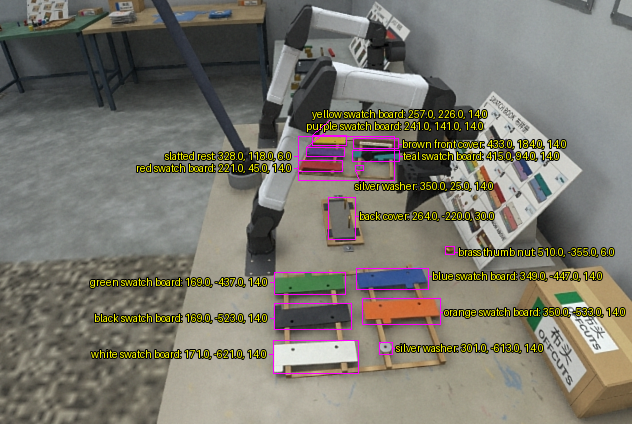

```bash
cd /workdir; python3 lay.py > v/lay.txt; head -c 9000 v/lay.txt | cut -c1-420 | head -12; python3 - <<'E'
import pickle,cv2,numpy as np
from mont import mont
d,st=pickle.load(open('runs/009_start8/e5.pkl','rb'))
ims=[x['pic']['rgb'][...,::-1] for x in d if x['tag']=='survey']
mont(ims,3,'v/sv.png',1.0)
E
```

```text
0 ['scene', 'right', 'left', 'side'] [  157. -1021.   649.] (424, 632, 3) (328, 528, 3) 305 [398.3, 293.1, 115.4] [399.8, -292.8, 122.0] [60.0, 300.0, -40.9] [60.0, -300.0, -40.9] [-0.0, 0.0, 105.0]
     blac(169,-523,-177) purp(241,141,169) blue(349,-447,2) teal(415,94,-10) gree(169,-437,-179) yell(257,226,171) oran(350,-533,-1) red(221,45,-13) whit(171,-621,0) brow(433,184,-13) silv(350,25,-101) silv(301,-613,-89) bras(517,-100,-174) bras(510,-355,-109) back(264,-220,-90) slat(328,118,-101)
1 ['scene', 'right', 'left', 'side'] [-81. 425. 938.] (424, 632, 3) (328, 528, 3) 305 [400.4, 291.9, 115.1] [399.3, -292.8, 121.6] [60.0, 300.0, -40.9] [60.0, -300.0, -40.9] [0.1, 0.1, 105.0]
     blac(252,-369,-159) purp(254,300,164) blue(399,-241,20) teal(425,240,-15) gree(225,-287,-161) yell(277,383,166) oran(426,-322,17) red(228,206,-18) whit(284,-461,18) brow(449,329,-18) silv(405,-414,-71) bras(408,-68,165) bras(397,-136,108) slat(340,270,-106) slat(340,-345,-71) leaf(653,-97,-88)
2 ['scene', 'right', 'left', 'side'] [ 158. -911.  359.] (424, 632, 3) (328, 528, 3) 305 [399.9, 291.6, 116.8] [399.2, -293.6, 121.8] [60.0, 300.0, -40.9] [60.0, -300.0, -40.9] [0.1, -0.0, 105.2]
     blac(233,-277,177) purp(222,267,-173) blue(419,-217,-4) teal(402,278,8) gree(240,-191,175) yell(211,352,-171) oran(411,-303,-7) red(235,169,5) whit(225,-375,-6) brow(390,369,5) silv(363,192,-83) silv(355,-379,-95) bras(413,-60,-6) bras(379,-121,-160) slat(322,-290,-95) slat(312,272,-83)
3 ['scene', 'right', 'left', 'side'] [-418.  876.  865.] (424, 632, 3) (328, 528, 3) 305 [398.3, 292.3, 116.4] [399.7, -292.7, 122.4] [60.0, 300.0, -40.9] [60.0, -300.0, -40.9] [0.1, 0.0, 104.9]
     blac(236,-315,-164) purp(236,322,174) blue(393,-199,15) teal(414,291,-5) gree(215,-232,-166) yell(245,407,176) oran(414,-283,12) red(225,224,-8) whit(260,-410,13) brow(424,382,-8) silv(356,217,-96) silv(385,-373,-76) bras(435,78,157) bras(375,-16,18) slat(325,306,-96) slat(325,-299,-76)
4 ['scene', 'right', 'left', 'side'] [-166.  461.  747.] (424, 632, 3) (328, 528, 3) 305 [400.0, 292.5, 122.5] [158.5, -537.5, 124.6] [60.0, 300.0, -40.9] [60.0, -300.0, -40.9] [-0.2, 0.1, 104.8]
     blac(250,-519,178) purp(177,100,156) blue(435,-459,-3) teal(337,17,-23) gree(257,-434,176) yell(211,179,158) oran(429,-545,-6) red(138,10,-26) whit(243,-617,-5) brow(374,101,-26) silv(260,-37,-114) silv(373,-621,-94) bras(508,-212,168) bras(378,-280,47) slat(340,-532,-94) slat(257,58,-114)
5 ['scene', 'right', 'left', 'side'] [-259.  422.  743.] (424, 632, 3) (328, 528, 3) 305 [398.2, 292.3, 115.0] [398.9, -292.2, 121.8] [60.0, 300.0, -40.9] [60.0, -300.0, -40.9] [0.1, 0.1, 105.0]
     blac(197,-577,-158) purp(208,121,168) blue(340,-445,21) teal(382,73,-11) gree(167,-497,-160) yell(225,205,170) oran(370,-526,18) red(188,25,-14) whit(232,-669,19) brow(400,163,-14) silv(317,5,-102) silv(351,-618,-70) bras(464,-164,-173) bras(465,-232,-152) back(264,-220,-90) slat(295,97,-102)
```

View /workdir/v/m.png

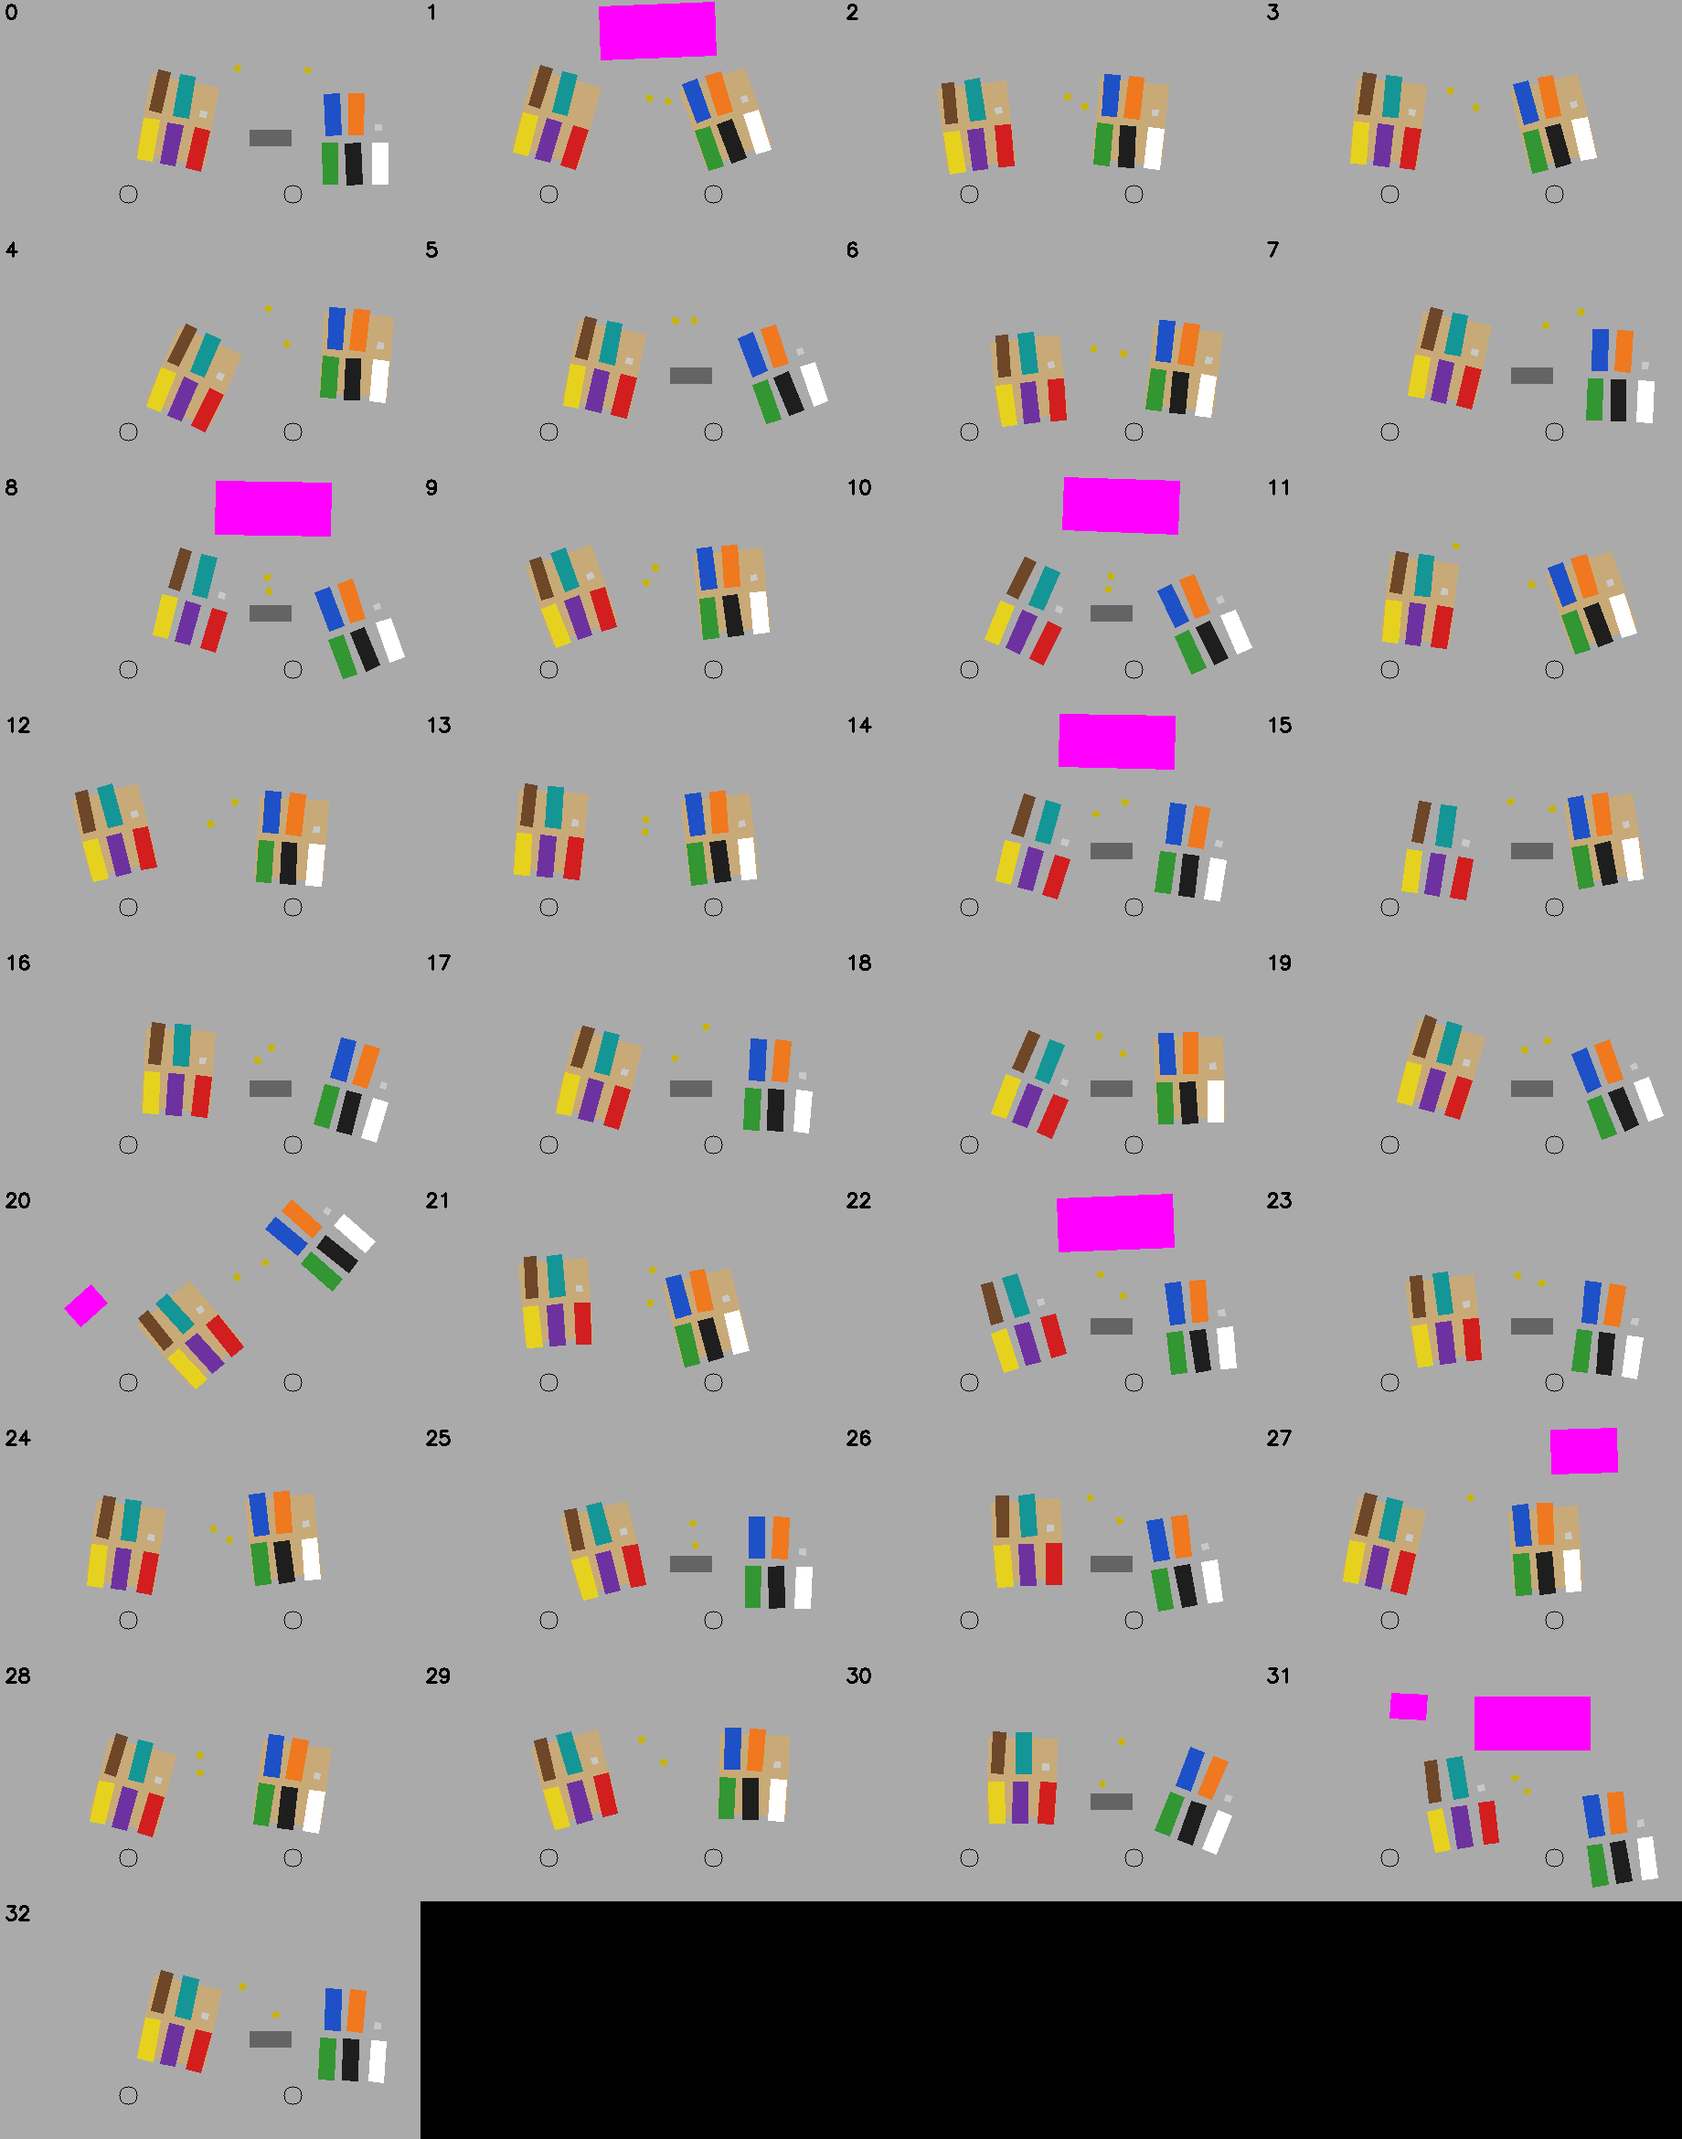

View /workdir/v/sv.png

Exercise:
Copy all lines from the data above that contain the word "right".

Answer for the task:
0 ['scene', 'right', 'left', 'side'] [  157. -1021.   649.] (424, 632, 3) (328, 528, 3) 305 [398.3, 293.1, 115.4] [399.8, -292.8, 122.0] [60.0, 300.0, -40.9] [60.0, -300.0, -40.9] [-0.0, 0.0, 105.0]
1 ['scene', 'right', 'left', 'side'] [-81. 425. 938.] (424, 632, 3) (328, 528, 3) 305 [400.4, 291.9, 115.1] [399.3, -292.8, 121.6] [60.0, 300.0, -40.9] [60.0, -300.0, -40.9] [0.1, 0.1, 105.0]
2 ['scene', 'right', 'left', 'side'] [ 158. -911.  359.] (424, 632, 3) (328, 528, 3) 305 [399.9, 291.6, 116.8] [399.2, -293.6, 121.8] [60.0, 300.0, -40.9] [60.0, -300.0, -40.9] [0.1, -0.0, 105.2]
3 ['scene', 'right', 'left', 'side'] [-418.  876.  865.] (424, 632, 3) (328, 528, 3) 305 [398.3, 292.3, 116.4] [399.7, -292.7, 122.4] [60.0, 300.0, -40.9] [60.0, -300.0, -40.9] [0.1, 0.0, 104.9]
4 ['scene', 'right', 'left', 'side'] [-166.  461.  747.] (424, 632, 3) (328, 528, 3) 305 [400.0, 292.5, 122.5] [158.5, -537.5, 124.6] [60.0, 300.0, -40.9] [60.0, -300.0, -40.9] [-0.2, 0.1, 104.8]
5 ['scene', 'right', 'left', 'side'] [-259.  422.  743.] (424, 632, 3) (328, 528, 3) 305 [398.2, 292.3, 115.0] [398.9, -292.2, 121.8] [60.0, 300.0, -40.9] [60.0, -300.0, -40.9] [0.1, 0.1, 105.0]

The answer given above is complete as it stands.